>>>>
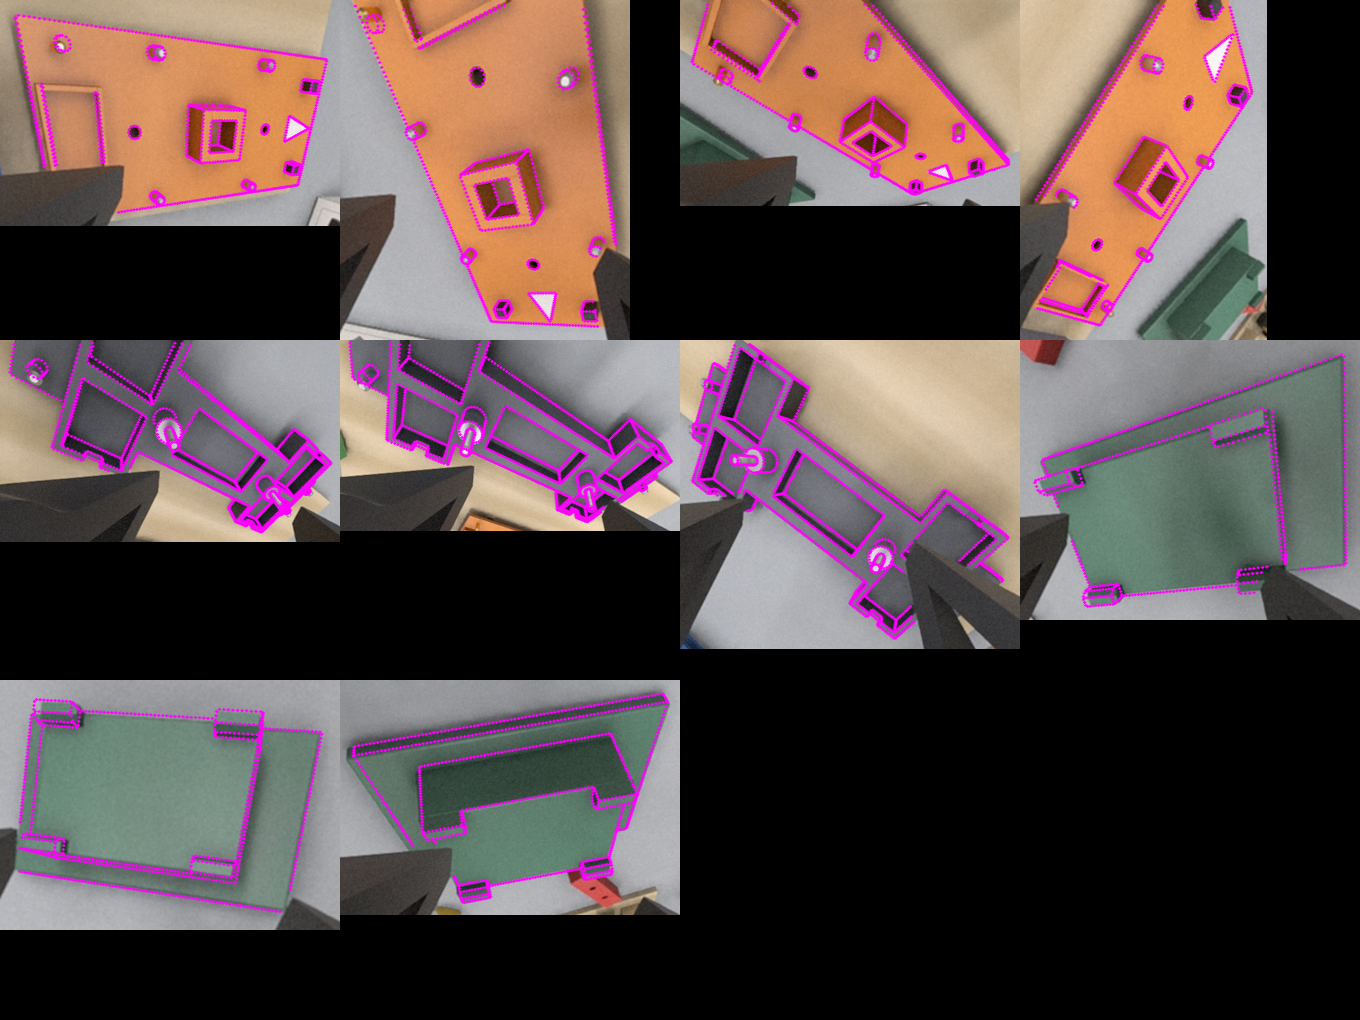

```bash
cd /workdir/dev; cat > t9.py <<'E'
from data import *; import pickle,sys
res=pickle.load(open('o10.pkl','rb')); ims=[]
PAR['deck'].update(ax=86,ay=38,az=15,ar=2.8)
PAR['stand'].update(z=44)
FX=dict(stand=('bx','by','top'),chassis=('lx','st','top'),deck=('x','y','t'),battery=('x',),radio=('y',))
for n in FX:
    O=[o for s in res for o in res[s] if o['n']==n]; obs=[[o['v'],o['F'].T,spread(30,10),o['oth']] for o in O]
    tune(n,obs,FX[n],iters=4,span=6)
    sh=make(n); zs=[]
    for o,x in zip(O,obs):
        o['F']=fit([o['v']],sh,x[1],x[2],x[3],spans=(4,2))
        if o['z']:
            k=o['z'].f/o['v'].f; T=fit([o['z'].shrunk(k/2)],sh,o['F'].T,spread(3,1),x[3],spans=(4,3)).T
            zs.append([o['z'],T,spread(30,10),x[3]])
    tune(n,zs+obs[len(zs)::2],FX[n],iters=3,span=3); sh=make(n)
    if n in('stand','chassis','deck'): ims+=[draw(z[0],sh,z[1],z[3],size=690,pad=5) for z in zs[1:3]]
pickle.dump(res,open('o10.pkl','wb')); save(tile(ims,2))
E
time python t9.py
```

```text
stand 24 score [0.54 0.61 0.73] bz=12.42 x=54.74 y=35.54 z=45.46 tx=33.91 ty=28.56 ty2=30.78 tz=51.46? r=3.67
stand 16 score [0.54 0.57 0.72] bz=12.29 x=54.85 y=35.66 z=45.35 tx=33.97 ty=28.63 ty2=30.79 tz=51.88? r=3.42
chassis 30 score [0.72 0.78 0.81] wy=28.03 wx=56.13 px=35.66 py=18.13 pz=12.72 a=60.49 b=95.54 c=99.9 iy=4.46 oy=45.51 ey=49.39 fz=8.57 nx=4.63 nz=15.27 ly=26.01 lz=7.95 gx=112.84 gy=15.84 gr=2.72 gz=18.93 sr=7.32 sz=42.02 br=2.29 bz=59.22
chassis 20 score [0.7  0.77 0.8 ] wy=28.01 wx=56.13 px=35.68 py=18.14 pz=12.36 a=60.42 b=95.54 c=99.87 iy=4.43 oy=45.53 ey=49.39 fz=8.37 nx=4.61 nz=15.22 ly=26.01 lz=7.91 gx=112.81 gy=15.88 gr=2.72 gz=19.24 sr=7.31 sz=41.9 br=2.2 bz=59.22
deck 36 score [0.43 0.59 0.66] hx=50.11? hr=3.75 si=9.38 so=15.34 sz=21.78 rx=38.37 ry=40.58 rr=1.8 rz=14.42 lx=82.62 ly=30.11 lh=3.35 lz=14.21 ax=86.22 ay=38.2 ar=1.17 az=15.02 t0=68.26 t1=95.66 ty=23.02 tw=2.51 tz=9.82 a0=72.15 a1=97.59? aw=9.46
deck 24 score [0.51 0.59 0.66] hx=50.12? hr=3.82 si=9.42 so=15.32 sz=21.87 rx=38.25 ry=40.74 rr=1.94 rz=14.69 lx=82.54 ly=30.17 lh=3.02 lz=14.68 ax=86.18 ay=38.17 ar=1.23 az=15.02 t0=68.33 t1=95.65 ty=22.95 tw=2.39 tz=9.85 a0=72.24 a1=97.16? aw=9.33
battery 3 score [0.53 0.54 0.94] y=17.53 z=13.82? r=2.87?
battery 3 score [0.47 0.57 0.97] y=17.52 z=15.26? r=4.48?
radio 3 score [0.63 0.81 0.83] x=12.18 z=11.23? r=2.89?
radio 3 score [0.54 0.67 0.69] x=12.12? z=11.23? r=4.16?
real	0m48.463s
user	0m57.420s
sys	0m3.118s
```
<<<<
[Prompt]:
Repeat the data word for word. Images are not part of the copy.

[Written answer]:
```bash
cd /workdir/dev; cat > t9.py <<'E'
from data import *; import pickle,sys
res=pickle.load(open('o10.pkl','rb')); ims=[]
PAR['deck'].update(ax=86,ay=38,az=15,ar=2.8)
PAR['stand'].update(z=44)
FX=dict(stand=('bx','by','top'),chassis=('lx','st','top'),deck=('x','y','t'),battery=('x',),radio=('y',))
for n in FX:
    O=[o for s in res for o in res[s] if o['n']==n]; obs=[[o['v'],o['F'].T,spread(30,10),o['oth']] for o in O]
    tune(n,obs,FX[n],iters=4,span=6)
    sh=make(n); zs=[]
    for o,x in zip(O,obs):
        o['F']=fit([o['v']],sh,x[1],x[2],x[3],spans=(4,2))
        if o['z']:
            k=o['z'].f/o['v'].f; T=fit([o['z'].shrunk(k/2)],sh,o['F'].T,spread(3,1),x[3],spans=(4,3)).T
            zs.append([o['z'],T,spread(30,10),x[3]])
    tune(n,zs+obs[len(zs)::2],FX[n],iters=3,span=3); sh=make(n)
    if n in('stand','chassis','deck'): ims+=[draw(z[0],sh,z[1],z[3],size=690,pad=5) for z in zs[1:3]]
pickle.dump(res,open('o10.pkl','wb')); save(tile(ims,2))
E
time python t9.py
```

```text
stand 24 score [0.54 0.61 0.73] bz=12.42 x=54.74 y=35.54 z=45.46 tx=33.91 ty=28.56 ty2=30.78 tz=51.46? r=3.67
stand 16 score [0.54 0.57 0.72] bz=12.29 x=54.85 y=35.66 z=45.35 tx=33.97 ty=28.63 ty2=30.79 tz=51.88? r=3.42
chassis 30 score [0.72 0.78 0.81] wy=28.03 wx=56.13 px=35.66 py=18.13 pz=12.72 a=60.49 b=95.54 c=99.9 iy=4.46 oy=45.51 ey=49.39 fz=8.57 nx=4.63 nz=15.27 ly=26.01 lz=7.95 gx=112.84 gy=15.84 gr=2.72 gz=18.93 sr=7.32 sz=42.02 br=2.29 bz=59.22
chassis 20 score [0.7  0.77 0.8 ] wy=28.01 wx=56.13 px=35.68 py=18.14 pz=12.36 a=60.42 b=95.54 c=99.87 iy=4.43 oy=45.53 ey=49.39 fz=8.37 nx=4.61 nz=15.22 ly=26.01 lz=7.91 gx=112.81 gy=15.88 gr=2.72 gz=19.24 sr=7.31 sz=41.9 br=2.2 bz=59.22
deck 36 score [0.43 0.59 0.66] hx=50.11? hr=3.75 si=9.38 so=15.34 sz=21.78 rx=38.37 ry=40.58 rr=1.8 rz=14.42 lx=82.62 ly=30.11 lh=3.35 lz=14.21 ax=86.22 ay=38.2 ar=1.17 az=15.02 t0=68.26 t1=95.66 ty=23.02 tw=2.51 tz=9.82 a0=72.15 a1=97.59? aw=9.46
deck 24 score [0.51 0.59 0.66] hx=50.12? hr=3.82 si=9.42 so=15.32 sz=21.87 rx=38.25 ry=40.74 rr=1.94 rz=14.69 lx=82.54 ly=30.17 lh=3.02 lz=14.68 ax=86.18 ay=38.17 ar=1.23 az=15.02 t0=68.33 t1=95.65 ty=22.95 tw=2.39 tz=9.85 a0=72.24 a1=97.16? aw=9.33
battery 3 score [0.53 0.54 0.94] y=17.53 z=13.82? r=2.87?
battery 3 score [0.47 0.57 0.97] y=17.52 z=15.26? r=4.48?
radio 3 score [0.63 0.81 0.83] x=12.18 z=11.23? r=2.89?
radio 3 score [0.54 0.67 0.69] x=12.12? z=11.23? r=4.16?
real	0m48.463s
user	0m57.420s
sys	0m3.118s
```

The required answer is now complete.